Wednesday, July 11, 2007
Every movie you see this summer is going to stink
You know, Spiderman 3 was actually really bad. If by now, you’re one of the seven people in the universe who didn’t go see it, don’t waste your eight bucks (ten if you go to Epic Theatres in Hendersonville). The combination of the extended dance scene, the three villains, and a side-plot involving Mary Jane that was never completely resolved, convoluted the story much too much to make for an enjoyable film.
Also, the movie presented — to me, at least — way too many questions about Peter’s day-to-day life. Why did he look 30 if he was supposedly about 22? If Peter was Spiderman at night and was in college during the day, when did he sleep? How much did the Daily Bugle actually pay him? Freelance photography for the Bugle was clearly his only vocation, and those Spider-Suits couldn’t have been cheap. Is it possible that Spidey had an eBay business on the side? Why does Willem Dafoe keep appearing in these things if he died at the end of the first movie? And would it even be conceivable for Peter not to know that Mary Jane’s Broadway debut (a) got shelled by the reviewers, and (b) resulted in her getting fired from the role? I mean, come on.
And don’t think that the other summer blockbusters will deliver you from the abominable black hole that was Spiderman 3. Pirates of the Caribbean — despite featuring Johnny Depp marauding around acting like Keith Richards for a hundred and twenty minutes and Keith Richards marauding around acting like himself for ten minutes — was a disappointment. Evan Almighty was the most expensive comedy of all time, and it happens to be aggressively unfunny because its producers forgot that you can’t make a movie funny by throwing money at it. Also, Evan Almighty is a biblical story. The Bible is many things, but funny it is not. Die Hard 4 was actually okay, but it suffered from the problems that typically plague big-budget, high-concept action movies, in that it really was embarrassingly bad whenever Bruce Willis wasn’t doing something violent or threatening to “kick somebody’s a—.” Transformers has all of the problems of Die Hard 4, except instead of Bruce Willis, the audience is supposed to root for the kid who used to be on Even Stevens on the Disney Channel.
On the other hand, there are a few movies that out this summer that are supposedly not insults to the talking picture. Ratatouille, by all accounts, is a charming gem of animation which no one will be interested in seeing because they don’t have any idea how to pronounce the title. And Knocked Up, I can say from experience, is pants-wettingly funny. But that’s about it. There’s really not much else out there.

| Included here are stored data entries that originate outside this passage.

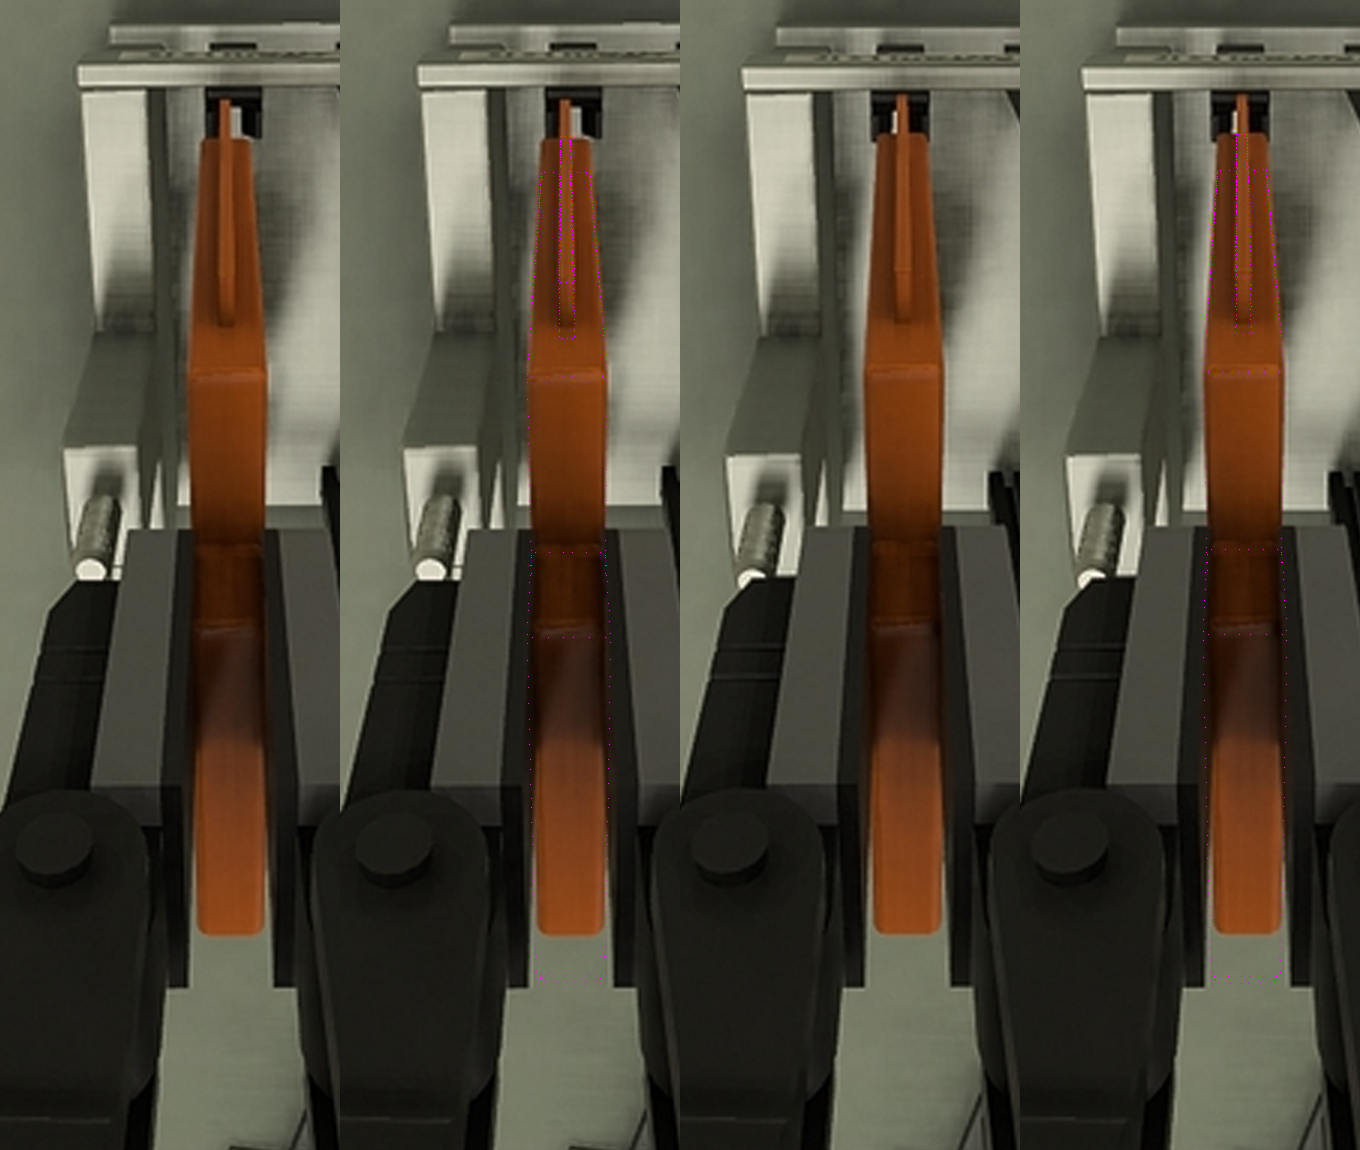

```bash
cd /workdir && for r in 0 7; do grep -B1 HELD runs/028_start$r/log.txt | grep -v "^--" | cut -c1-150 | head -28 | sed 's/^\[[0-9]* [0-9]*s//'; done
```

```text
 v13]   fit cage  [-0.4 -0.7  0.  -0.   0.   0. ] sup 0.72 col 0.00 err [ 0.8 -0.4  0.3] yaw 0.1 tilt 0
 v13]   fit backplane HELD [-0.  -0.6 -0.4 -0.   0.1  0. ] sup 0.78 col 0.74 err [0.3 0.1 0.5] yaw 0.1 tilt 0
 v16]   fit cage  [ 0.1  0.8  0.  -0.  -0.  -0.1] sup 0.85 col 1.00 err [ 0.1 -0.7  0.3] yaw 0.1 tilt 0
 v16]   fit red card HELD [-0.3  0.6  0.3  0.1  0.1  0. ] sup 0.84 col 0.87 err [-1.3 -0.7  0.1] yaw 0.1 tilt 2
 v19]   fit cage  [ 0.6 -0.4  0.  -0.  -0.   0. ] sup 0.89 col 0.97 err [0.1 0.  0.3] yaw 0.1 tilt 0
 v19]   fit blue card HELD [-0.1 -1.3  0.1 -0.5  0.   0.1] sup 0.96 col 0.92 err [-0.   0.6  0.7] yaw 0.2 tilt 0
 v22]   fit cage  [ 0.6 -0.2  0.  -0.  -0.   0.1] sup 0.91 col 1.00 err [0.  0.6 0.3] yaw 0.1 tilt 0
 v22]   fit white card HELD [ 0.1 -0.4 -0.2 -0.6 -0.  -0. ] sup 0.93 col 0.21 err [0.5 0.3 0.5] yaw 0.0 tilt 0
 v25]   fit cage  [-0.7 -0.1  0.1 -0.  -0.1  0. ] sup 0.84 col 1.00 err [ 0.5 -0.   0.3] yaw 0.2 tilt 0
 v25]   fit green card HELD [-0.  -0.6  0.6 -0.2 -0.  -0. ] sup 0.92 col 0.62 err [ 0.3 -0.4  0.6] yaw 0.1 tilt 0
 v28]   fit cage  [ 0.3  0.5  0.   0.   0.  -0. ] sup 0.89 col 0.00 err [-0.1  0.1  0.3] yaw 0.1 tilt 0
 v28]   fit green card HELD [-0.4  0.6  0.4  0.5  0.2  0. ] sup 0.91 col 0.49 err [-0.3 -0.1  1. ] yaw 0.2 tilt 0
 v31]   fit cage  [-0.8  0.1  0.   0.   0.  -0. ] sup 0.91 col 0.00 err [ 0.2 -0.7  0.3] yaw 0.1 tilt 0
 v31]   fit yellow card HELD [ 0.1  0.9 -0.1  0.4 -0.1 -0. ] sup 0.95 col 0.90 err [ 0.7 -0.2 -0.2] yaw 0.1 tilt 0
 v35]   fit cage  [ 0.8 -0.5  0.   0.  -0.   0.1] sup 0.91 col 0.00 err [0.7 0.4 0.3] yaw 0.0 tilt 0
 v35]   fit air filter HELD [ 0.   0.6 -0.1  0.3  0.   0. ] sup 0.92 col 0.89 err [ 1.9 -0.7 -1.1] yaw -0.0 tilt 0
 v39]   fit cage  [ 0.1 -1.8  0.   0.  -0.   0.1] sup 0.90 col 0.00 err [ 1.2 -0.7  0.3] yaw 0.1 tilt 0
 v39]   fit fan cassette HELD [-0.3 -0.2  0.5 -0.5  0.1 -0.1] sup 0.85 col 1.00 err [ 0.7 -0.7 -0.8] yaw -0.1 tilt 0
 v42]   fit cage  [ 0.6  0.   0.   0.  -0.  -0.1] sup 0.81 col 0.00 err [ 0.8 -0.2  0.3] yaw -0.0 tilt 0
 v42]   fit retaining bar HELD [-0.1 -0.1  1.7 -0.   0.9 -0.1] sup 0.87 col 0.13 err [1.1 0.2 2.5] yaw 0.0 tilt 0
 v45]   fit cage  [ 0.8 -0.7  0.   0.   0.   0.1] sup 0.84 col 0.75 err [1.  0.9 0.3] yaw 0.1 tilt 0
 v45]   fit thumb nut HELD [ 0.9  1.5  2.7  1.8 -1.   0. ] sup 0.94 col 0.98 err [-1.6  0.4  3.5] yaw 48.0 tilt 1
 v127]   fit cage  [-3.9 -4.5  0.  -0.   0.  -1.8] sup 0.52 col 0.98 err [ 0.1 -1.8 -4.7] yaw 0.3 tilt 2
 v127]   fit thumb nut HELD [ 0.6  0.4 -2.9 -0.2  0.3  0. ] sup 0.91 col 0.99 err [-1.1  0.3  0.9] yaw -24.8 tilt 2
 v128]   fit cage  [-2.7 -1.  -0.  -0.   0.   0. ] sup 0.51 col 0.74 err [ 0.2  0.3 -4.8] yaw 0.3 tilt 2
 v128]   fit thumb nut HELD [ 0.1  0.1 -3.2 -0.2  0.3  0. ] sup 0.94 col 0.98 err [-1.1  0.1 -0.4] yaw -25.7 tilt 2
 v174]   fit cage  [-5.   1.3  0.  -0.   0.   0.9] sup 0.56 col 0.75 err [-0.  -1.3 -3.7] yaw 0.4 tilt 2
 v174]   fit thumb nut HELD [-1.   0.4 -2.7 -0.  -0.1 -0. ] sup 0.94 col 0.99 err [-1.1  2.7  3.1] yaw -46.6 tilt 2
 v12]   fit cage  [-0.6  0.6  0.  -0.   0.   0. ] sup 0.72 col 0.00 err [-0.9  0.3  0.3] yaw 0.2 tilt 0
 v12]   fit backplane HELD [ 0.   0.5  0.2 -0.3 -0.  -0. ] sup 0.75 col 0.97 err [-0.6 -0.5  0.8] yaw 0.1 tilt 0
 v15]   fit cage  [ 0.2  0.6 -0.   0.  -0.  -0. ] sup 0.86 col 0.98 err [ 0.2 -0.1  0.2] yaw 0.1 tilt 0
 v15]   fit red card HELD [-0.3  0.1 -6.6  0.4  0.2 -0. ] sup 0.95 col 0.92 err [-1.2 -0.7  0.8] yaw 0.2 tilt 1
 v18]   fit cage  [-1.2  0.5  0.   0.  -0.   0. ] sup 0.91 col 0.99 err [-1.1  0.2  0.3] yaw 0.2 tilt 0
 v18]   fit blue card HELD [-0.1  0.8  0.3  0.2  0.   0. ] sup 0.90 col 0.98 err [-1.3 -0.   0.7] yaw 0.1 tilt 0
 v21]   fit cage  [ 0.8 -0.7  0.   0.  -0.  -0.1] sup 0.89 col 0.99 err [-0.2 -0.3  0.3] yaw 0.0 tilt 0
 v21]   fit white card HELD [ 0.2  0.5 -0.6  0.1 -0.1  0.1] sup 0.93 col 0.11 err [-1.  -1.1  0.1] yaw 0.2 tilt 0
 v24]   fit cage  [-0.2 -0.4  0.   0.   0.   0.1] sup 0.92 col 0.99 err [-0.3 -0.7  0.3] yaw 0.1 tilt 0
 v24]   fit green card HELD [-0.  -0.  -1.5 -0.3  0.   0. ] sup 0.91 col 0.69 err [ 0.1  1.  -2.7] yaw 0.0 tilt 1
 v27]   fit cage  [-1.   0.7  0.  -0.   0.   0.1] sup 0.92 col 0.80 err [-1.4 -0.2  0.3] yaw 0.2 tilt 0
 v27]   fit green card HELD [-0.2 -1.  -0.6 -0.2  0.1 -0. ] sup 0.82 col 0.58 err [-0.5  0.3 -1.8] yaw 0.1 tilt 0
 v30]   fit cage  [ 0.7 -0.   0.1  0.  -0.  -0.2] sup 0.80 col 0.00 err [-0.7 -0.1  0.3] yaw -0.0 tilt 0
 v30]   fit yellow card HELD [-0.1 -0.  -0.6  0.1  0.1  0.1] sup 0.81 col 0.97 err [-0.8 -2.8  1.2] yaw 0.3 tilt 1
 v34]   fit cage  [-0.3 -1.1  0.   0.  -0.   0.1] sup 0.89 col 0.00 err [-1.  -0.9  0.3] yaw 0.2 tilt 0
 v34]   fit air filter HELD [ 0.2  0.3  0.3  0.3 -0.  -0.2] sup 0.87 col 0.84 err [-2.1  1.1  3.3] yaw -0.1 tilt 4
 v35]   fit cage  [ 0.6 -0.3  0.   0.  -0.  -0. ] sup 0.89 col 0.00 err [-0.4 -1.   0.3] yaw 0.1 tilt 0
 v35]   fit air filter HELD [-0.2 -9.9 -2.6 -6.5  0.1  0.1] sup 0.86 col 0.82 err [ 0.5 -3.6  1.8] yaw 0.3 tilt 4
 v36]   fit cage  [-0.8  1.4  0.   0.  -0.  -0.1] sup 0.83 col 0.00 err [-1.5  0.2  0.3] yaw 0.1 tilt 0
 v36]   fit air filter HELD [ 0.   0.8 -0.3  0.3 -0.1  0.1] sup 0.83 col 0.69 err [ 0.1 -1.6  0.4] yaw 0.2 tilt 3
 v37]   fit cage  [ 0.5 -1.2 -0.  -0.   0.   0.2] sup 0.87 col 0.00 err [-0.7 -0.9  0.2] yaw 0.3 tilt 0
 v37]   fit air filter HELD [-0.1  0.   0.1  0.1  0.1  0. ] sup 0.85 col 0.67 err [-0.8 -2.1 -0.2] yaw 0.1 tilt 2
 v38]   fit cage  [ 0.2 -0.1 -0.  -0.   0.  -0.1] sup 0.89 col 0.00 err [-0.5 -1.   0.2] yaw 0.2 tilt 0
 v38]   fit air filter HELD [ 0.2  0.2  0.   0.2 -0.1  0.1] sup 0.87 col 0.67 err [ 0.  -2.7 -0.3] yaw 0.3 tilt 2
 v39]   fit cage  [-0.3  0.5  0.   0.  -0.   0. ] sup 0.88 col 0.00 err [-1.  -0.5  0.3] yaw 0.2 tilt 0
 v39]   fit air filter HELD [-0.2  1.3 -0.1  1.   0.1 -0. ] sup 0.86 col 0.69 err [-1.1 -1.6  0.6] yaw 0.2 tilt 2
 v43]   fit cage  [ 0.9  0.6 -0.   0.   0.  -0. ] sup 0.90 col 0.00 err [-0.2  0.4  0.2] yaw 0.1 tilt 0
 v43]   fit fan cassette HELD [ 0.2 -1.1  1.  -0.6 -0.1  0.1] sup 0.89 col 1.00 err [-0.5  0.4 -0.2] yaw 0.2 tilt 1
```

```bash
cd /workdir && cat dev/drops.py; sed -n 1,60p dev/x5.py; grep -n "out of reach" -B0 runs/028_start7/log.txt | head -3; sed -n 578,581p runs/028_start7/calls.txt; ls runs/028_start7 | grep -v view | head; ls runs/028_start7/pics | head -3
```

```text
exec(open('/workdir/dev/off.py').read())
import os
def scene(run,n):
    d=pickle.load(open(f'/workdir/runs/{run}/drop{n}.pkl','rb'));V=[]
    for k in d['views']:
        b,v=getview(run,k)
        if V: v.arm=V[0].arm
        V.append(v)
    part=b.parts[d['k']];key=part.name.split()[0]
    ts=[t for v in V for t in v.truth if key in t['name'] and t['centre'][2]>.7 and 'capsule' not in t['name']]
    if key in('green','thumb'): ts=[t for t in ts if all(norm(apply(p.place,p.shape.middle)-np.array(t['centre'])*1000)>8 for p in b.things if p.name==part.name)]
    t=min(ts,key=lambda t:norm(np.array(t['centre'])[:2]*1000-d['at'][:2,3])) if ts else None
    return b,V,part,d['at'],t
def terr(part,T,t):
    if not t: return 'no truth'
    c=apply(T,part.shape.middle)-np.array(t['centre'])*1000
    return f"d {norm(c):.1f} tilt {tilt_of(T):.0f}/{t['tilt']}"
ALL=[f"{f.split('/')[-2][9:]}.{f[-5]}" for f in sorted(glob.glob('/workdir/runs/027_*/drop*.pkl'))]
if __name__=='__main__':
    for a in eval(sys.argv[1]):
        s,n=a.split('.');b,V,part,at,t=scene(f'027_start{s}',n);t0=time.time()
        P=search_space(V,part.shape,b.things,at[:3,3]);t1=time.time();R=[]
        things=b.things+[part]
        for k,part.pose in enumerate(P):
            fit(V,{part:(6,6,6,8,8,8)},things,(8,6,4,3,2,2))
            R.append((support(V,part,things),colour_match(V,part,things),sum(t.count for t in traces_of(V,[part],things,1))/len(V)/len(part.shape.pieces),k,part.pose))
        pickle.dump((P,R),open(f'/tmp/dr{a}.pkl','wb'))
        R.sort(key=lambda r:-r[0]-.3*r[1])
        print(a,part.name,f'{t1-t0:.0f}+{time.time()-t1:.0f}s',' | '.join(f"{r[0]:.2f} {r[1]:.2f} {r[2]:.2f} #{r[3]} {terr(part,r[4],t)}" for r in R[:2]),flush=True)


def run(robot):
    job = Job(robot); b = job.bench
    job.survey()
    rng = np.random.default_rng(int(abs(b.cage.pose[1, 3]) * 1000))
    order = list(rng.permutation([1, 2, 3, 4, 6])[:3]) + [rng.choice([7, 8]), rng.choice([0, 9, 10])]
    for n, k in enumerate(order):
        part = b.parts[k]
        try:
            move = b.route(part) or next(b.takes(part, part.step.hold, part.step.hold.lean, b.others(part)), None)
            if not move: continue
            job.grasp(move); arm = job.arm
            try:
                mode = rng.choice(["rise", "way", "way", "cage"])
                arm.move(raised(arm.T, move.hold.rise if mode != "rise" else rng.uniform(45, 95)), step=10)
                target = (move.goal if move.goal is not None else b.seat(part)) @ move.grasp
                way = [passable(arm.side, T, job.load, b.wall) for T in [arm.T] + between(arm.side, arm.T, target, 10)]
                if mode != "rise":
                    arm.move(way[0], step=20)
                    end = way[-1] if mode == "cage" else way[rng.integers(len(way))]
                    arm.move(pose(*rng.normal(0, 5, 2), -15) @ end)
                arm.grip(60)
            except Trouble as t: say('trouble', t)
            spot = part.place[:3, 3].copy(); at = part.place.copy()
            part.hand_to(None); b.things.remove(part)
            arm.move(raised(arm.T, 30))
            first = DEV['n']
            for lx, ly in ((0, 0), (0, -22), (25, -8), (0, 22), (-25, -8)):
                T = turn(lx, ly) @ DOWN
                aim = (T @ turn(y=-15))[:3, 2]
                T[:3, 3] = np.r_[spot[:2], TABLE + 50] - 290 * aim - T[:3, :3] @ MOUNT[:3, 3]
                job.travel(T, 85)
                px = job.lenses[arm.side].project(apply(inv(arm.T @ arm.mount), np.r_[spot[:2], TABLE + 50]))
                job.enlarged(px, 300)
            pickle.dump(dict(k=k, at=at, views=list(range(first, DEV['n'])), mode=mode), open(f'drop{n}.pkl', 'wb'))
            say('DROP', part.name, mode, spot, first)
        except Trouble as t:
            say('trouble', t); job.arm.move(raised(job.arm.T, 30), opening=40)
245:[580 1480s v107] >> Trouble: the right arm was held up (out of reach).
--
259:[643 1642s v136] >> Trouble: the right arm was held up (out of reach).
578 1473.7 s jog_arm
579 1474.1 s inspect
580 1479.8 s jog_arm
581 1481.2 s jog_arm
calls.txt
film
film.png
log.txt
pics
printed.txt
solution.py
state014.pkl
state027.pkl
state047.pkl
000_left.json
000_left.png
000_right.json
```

It seems to me that movie studios are just making movies for the sake of squeezing a few bucks out of the American people. I guess that studios are solely interested in making movies that are either adaptations or sequels (so the audience already knows who the characters are and what to expect the movie will be about) or whose plots are explainable in one sentence, two if the second sentence is “Hilarity ensues.” For example, even the plot of Knocked Up, which I adored, follows these rules that I arbitrarily just made up, because here is that film’s plot: “A beautiful young woman with a promising future is impregnated by a good-natured slacker with no imaginable future. Hilarity ensues.” So my question is this: Are big-budget flicks even worth it any more? Can we as a nation resist the elaborate advertising campaigns we are subjected to every summer and not go see movies that we know are going to be bad and yet go see anyway? Please?
And one other thing, while we’re on the subject of movies. It baffles me that after being nominated for an Oscar and being able to pick any role he could have ever hoped for, Eddie Murphy went and made Norbit. The same man who once made the movie Coming to America is also responsible for Norbit.
How does that happen? I just wanted to get that off my chest. Have a good two weeks, I’ll see you Friday after next.